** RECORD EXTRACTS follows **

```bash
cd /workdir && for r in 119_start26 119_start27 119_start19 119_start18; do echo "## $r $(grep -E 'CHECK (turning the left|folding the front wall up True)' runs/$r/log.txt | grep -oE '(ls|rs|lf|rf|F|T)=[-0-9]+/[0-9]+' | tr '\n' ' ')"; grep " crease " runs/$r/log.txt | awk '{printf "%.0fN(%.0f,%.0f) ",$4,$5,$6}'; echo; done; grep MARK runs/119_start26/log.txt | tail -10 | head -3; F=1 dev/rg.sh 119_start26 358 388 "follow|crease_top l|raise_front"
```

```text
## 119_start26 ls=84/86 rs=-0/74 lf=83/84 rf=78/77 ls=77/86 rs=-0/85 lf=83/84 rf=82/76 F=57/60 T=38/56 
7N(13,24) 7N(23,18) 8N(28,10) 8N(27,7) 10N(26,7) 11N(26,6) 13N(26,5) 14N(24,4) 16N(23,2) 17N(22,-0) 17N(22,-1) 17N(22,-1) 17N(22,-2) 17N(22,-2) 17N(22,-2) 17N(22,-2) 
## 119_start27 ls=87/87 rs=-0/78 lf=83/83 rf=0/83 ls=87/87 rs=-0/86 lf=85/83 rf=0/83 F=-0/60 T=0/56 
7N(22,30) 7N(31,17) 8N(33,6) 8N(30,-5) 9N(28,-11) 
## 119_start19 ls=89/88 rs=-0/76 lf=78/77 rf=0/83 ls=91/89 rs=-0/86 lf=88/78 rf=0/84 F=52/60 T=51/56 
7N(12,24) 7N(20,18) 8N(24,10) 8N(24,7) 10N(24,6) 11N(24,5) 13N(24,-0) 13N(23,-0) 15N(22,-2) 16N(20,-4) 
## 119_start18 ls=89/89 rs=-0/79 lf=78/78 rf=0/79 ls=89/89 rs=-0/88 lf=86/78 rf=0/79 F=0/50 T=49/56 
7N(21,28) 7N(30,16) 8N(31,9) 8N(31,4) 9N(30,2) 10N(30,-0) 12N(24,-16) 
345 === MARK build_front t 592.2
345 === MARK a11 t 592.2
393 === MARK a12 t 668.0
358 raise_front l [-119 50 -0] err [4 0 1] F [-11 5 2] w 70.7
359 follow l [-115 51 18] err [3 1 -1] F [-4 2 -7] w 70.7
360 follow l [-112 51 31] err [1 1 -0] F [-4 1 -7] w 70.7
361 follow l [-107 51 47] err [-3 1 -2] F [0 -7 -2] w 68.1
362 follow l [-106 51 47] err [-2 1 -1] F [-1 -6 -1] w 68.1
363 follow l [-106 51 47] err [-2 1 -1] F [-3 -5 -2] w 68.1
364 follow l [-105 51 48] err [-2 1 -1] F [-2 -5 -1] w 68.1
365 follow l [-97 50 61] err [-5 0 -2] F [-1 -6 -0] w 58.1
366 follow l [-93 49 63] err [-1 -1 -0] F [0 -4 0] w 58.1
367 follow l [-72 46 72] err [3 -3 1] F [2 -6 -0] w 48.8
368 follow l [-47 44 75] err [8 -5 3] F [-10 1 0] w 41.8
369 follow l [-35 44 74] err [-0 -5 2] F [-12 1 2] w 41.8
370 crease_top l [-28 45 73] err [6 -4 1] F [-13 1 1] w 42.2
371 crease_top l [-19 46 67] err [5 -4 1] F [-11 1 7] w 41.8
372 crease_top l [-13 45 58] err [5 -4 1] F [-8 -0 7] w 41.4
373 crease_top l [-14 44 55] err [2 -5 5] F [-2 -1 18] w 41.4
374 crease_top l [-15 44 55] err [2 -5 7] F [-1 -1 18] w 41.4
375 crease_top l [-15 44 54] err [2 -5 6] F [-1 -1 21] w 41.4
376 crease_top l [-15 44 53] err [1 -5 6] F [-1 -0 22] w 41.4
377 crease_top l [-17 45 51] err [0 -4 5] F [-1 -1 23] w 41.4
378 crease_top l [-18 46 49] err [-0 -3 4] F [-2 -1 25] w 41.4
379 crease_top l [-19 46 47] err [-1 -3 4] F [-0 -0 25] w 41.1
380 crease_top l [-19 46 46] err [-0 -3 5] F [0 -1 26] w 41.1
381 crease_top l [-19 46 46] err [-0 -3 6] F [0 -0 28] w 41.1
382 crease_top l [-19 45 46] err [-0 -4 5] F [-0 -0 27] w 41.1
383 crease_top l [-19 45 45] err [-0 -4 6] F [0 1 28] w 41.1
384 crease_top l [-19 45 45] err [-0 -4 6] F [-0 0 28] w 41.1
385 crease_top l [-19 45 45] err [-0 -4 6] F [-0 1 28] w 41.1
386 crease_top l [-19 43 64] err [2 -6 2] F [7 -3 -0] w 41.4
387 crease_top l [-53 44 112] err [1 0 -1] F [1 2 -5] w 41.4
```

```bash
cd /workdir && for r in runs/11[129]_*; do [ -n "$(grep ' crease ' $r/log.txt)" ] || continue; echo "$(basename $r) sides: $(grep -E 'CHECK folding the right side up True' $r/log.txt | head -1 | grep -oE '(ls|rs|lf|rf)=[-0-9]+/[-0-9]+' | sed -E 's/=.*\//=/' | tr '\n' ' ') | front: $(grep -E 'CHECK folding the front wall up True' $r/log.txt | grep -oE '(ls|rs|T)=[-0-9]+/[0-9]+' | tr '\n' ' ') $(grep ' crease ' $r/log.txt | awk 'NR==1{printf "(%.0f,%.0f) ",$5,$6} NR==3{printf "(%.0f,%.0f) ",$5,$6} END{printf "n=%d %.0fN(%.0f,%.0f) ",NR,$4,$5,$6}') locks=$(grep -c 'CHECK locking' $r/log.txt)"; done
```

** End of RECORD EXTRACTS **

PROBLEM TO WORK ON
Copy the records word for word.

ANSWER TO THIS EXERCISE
```bash
cd /workdir && for r in 119_start26 119_start27 119_start19 119_start18; do echo "## $r $(grep -E 'CHECK (turning the left|folding the front wall up True)' runs/$r/log.txt | grep -oE '(ls|rs|lf|rf|F|T)=[-0-9]+/[0-9]+' | tr '\n' ' ')"; grep " crease " runs/$r/log.txt | awk '{printf "%.0fN(%.0f,%.0f) ",$4,$5,$6}'; echo; done; grep MARK runs/119_start26/log.txt | tail -10 | head -3; F=1 dev/rg.sh 119_start26 358 388 "follow|crease_top l|raise_front"
```

```text
## 119_start26 ls=84/86 rs=-0/74 lf=83/84 rf=78/77 ls=77/86 rs=-0/85 lf=83/84 rf=82/76 F=57/60 T=38/56 
7N(13,24) 7N(23,18) 8N(28,10) 8N(27,7) 10N(26,7) 11N(26,6) 13N(26,5) 14N(24,4) 16N(23,2) 17N(22,-0) 17N(22,-1) 17N(22,-1) 17N(22,-2) 17N(22,-2) 17N(22,-2) 17N(22,-2) 
## 119_start27 ls=87/87 rs=-0/78 lf=83/83 rf=0/83 ls=87/87 rs=-0/86 lf=85/83 rf=0/83 F=-0/60 T=0/56 
7N(22,30) 7N(31,17) 8N(33,6) 8N(30,-5) 9N(28,-11) 
## 119_start19 ls=89/88 rs=-0/76 lf=78/77 rf=0/83 ls=91/89 rs=-0/86 lf=88/78 rf=0/84 F=52/60 T=51/56 
7N(12,24) 7N(20,18) 8N(24,10) 8N(24,7) 10N(24,6) 11N(24,5) 13N(24,-0) 13N(23,-0) 15N(22,-2) 16N(20,-4) 
## 119_start18 ls=89/89 rs=-0/79 lf=78/78 rf=0/79 ls=89/89 rs=-0/88 lf=86/78 rf=0/79 F=0/50 T=49/56 
7N(21,28) 7N(30,16) 8N(31,9) 8N(31,4) 9N(30,2) 10N(30,-0) 12N(24,-16) 
345 === MARK build_front t 592.2
345 === MARK a11 t 592.2
393 === MARK a12 t 668.0
358 raise_front l [-119 50 -0] err [4 0 1] F [-11 5 2] w 70.7
359 follow l [-115 51 18] err [3 1 -1] F [-4 2 -7] w 70.7
360 follow l [-112 51 31] err [1 1 -0] F [-4 1 -7] w 70.7
361 follow l [-107 51 47] err [-3 1 -2] F [0 -7 -2] w 68.1
362 follow l [-106 51 47] err [-2 1 -1] F [-1 -6 -1] w 68.1
363 follow l [-106 51 47] err [-2 1 -1] F [-3 -5 -2] w 68.1
364 follow l [-105 51 48] err [-2 1 -1] F [-2 -5 -1] w 68.1
365 follow l [-97 50 61] err [-5 0 -2] F [-1 -6 -0] w 58.1
366 follow l [-93 49 63] err [-1 -1 -0] F [0 -4 0] w 58.1
367 follow l [-72 46 72] err [3 -3 1] F [2 -6 -0] w 48.8
368 follow l [-47 44 75] err [8 -5 3] F [-10 1 0] w 41.8
369 follow l [-35 44 74] err [-0 -5 2] F [-12 1 2] w 41.8
370 crease_top l [-28 45 73] err [6 -4 1] F [-13 1 1] w 42.2
371 crease_top l [-19 46 67] err [5 -4 1] F [-11 1 7] w 41.8
372 crease_top l [-13 45 58] err [5 -4 1] F [-8 -0 7] w 41.4
373 crease_top l [-14 44 55] err [2 -5 5] F [-2 -1 18] w 41.4
374 crease_top l [-15 44 55] err [2 -5 7] F [-1 -1 18] w 41.4
375 crease_top l [-15 44 54] err [2 -5 6] F [-1 -1 21] w 41.4
376 crease_top l [-15 44 53] err [1 -5 6] F [-1 -0 22] w 41.4
377 crease_top l [-17 45 51] err [0 -4 5] F [-1 -1 23] w 41.4
378 crease_top l [-18 46 49] err [-0 -3 4] F [-2 -1 25] w 41.4
379 crease_top l [-19 46 47] err [-1 -3 4] F [-0 -0 25] w 41.1
380 crease_top l [-19 46 46] err [-0 -3 5] F [0 -1 26] w 41.1
381 crease_top l [-19 46 46] err [-0 -3 6] F [0 -0 28] w 41.1
382 crease_top l [-19 45 46] err [-0 -4 5] F [-0 -0 27] w 41.1
383 crease_top l [-19 45 45] err [-0 -4 6] F [0 1 28] w 41.1
384 crease_top l [-19 45 45] err [-0 -4 6] F [-0 0 28] w 41.1
385 crease_top l [-19 45 45] err [-0 -4 6] F [-0 1 28] w 41.1
386 crease_top l [-19 43 64] err [2 -6 2] F [7 -3 -0] w 41.4
387 crease_top l [-53 44 112] err [1 0 -1] F [1 2 -5] w 41.4
```

```bash
cd /workdir && for r in runs/11[129]_*; do [ -n "$(grep ' crease ' $r/log.txt)" ] || continue; echo "$(basename $r) sides: $(grep -E 'CHECK folding the right side up True' $r/log.txt | head -1 | grep -oE '(ls|rs|lf|rf)=[-0-9]+/[-0-9]+' | sed -E 's/=.*\//=/' | tr '\n' ' ') | front: $(grep -E 'CHECK folding the front wall up True' $r/log.txt | grep -oE '(ls|rs|T)=[-0-9]+/[0-9]+' | tr '\n' ' ') $(grep ' crease ' $r/log.txt | awk 'NR==1{printf "(%.0f,%.0f) ",$5,$6} NR==3{printf "(%.0f,%.0f) ",$5,$6} END{printf "n=%d %.0fN(%.0f,%.0f) ",NR,$4,$5,$6}') locks=$(grep -c 'CHECK locking' $r/log.txt)"; done
```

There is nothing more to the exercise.